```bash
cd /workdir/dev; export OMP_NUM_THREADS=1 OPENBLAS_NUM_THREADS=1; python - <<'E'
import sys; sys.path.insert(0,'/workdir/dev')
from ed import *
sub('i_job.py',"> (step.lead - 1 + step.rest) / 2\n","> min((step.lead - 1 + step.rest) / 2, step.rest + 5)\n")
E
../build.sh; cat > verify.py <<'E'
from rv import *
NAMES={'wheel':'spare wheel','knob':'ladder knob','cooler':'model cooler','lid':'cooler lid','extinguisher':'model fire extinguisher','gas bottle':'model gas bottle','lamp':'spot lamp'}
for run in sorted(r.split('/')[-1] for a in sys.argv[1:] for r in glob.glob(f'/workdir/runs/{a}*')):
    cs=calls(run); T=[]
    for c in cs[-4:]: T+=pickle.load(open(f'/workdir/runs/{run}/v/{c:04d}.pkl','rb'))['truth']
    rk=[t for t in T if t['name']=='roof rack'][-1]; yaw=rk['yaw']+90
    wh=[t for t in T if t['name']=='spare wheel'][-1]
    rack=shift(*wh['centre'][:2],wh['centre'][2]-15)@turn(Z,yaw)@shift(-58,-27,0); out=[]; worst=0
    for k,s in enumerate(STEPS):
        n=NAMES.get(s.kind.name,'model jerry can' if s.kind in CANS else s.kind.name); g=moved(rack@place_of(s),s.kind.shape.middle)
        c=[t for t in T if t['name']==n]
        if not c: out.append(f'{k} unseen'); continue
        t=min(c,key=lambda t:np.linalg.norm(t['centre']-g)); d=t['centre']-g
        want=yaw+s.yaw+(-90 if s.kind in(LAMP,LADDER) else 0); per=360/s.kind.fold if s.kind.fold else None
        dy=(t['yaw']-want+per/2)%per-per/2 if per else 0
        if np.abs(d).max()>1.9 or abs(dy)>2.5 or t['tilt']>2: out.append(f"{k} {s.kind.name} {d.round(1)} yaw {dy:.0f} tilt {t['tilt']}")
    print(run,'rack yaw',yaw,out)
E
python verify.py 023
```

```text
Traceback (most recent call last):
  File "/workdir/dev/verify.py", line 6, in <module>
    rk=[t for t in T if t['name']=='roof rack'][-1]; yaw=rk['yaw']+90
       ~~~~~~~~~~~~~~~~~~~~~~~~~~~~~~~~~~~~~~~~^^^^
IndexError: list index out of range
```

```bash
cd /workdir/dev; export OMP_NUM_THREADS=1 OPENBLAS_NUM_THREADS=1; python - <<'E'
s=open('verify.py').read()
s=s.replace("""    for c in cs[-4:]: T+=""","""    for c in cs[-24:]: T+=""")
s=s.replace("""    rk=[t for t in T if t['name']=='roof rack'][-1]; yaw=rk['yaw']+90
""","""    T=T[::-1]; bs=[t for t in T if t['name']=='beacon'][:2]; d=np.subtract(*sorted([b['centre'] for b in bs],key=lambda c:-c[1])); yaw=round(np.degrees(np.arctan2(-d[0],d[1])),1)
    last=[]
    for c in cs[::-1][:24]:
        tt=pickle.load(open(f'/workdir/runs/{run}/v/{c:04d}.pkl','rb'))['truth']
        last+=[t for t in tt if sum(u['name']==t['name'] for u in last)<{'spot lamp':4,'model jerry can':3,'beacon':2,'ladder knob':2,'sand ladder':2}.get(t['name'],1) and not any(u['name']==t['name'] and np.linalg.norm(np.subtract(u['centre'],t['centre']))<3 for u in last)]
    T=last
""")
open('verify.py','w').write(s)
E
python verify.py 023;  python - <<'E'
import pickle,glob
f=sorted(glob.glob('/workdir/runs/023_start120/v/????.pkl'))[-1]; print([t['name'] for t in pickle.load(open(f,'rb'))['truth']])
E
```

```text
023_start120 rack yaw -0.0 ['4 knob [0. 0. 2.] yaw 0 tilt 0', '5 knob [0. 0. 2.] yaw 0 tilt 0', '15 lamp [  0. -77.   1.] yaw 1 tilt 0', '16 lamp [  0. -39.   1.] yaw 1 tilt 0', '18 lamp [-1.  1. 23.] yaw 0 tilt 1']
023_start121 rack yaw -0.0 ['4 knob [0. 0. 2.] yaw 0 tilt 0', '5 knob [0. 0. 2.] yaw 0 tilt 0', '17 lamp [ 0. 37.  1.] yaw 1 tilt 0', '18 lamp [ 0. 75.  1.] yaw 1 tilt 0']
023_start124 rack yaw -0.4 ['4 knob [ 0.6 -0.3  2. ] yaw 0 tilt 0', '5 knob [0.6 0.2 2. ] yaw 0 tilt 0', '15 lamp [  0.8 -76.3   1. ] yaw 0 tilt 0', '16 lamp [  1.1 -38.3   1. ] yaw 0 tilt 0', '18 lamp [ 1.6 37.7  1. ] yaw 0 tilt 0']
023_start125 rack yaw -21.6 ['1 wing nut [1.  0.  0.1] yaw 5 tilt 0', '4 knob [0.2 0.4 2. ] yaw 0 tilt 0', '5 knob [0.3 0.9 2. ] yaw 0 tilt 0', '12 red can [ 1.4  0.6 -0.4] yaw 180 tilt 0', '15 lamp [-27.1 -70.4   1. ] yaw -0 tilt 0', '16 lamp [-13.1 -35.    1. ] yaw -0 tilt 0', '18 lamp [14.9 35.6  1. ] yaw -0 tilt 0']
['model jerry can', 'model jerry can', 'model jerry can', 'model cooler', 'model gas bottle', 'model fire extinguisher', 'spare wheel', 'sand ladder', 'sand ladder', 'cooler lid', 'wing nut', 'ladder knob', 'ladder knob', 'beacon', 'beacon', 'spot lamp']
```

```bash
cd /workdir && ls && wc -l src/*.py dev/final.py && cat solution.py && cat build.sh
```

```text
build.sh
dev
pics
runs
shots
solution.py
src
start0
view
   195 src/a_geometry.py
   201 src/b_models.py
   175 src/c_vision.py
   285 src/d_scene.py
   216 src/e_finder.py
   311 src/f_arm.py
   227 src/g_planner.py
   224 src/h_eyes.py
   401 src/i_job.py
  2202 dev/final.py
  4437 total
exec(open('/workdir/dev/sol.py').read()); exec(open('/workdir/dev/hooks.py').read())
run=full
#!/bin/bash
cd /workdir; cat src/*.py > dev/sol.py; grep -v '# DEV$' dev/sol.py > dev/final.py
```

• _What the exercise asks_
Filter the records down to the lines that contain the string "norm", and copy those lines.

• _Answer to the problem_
        t=min(c,key=lambda t:np.linalg.norm(t['centre']-g)); d=t['centre']-g
        last+=[t for t in tt if sum(u['name']==t['name'] for u in last)<{'spot lamp':4,'model jerry can':3,'beacon':2,'ladder knob':2,'sand ladder':2}.get(t['name'],1) and not any(u['name']==t['name'] and np.linalg.norm(np.subtract(u['centre'],t['centre']))<3 for u in last)]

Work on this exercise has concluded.